É uma pena que as recompensas por explorar completamente e completar missões secundárias não sejam mais substanciais. Ghostwire: Tokyo tem uma árvore de atualização razoavelmente grande, mas a grande maioria das novas habilidades são apenas pequenos aumentos de estatísticas sem impacto tangível na jogabilidade. Não há novos poderes ou habilidades para desbloquear, o que parece uma oportunidade perdida. Em vez disso, você gastará seu XP em atualizações que são tecnicamente úteis, mas dificilmente perceptíveis. Por exemplo, uma habilidade desbloqueável torna o carregamento de uma bola de fogo uma fração de segundo mais rápido.
Em um mar de jogos de mundo aberto aparentemente competindo para oferecer o maior pace de conclusão possível, a compacidade de Ghostwire: Tokyo é refrescante. A história fundamental pode ser detonada em menos de 15 horas e, mesmo com muitas atividades opcionais realizadas, você chegará ao fim em 30 horas.
Se você está procurando um jogo de mundo aberto que não o sobrecarregue totalmente com mais conteúdo do que você poderia sonhar em completar, Ghostwire: Tokyo se encaixa perfeitamente.
Ghostwire: Tokyo assessment: recursos visuais e DualSense

Ghostwire: Tokyo é outra vitrine impressionante para o poder gráfico do PS5. As ruas da cidade de Tóquio parecem quase fotorrealistas sob a iluminação correta, e os inimigos derrotados explodem em uma chuva de faíscas – um efeito que ainda me impressionou mesmo depois de uma dúzia de horas.
Também fiquei impressionado com o quão bem polido tudo technology. Não me deparei com um único problema técnico digno de nota e encontrei apenas um punhado de pequenos insects. Mesmo com jogos menores de mundo aberto, você normalmente tem que fazer concessões para algumas deficiências técnicas, mas na minha experiência Ghostwire: Tokyo é uma rara exceção.
A implementação dos muitos recursos do controle PS5 DualSense é outro destaque. Os gatilhos adaptativos fazem com que o lançamento de feitiços pareça um esforço genuíno, e o comments háptico faz com que arrancar o núcleo de um inimigo seja sempre satisfatório. Não é exagero dizer que jogar Ghostwire: Tokyo em um controle alternativo seria um desserviço ao jogo.

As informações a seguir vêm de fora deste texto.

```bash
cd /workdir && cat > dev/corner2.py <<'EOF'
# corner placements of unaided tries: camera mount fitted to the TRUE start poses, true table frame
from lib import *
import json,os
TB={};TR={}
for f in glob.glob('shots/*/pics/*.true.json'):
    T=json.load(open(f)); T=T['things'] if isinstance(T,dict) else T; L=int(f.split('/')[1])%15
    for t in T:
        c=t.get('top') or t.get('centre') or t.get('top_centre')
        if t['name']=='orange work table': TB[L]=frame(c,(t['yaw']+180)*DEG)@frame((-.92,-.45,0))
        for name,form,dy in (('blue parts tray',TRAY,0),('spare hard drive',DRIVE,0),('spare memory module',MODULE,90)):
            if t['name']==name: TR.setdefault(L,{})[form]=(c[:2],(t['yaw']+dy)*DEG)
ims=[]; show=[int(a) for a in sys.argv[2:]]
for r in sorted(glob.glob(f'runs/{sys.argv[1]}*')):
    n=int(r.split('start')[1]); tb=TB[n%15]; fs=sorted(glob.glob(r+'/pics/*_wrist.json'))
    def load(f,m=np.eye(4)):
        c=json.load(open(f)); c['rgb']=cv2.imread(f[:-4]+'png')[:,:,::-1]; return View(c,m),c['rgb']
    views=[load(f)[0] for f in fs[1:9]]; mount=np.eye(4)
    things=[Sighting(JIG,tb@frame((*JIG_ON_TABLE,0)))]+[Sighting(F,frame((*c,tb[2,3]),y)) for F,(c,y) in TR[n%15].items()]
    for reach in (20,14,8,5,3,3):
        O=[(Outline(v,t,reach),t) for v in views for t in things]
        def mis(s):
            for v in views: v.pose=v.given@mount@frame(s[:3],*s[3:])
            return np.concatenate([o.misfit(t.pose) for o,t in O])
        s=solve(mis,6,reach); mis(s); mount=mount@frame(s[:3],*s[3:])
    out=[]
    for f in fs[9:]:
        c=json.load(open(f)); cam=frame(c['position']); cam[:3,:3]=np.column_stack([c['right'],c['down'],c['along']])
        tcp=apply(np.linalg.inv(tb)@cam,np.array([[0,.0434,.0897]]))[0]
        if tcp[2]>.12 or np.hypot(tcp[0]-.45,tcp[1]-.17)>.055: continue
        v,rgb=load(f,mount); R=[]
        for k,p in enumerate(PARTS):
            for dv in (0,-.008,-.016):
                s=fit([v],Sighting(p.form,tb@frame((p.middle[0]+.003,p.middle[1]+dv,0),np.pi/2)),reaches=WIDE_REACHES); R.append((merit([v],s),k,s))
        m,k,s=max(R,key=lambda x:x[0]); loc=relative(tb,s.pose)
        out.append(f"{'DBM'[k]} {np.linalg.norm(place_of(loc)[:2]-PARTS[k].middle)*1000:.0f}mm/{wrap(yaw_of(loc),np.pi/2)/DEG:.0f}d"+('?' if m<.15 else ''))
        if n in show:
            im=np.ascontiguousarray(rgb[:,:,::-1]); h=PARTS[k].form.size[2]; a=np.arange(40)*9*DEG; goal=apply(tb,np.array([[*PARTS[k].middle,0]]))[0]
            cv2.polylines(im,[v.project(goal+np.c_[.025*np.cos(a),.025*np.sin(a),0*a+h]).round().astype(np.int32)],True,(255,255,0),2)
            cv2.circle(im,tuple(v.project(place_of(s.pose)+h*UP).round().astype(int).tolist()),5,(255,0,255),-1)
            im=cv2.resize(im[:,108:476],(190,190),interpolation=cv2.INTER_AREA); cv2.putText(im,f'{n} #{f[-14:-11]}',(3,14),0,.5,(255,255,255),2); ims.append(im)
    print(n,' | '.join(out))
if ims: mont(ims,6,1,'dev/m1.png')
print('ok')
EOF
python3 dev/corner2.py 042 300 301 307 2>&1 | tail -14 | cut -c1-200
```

Ghostwire: Revisão de Tóquio: Veredicto
Enquanto Ghostwire: Tokyo é decepcionantemente customary no departamento de história, sua recriação de Tóquio implora para ser explorada e seu combate habilidoso permanece consistentemente cinematográfico por toda parte. Sua coleção de mecânica de jogo e sistema está longe de ser inovadora, mas tudo se mistura para criar um pacote coeso que é regularmente maior que a soma de suas partes.
Os jogadores de PlayStation já foram tratados com vários pesos pesados em 2022. Enquanto Horizon: Forbidden West e Gran Turismo 7 monopolizaram os holofotes, Ghostwire: Tokyo não deve ser esquecido. Pode não enfrentar os maiores exclusivos que já agraciaram o console de última geração da Sony, mas Ghostwire: Tokyo é outro jogo obrigatório do PS5.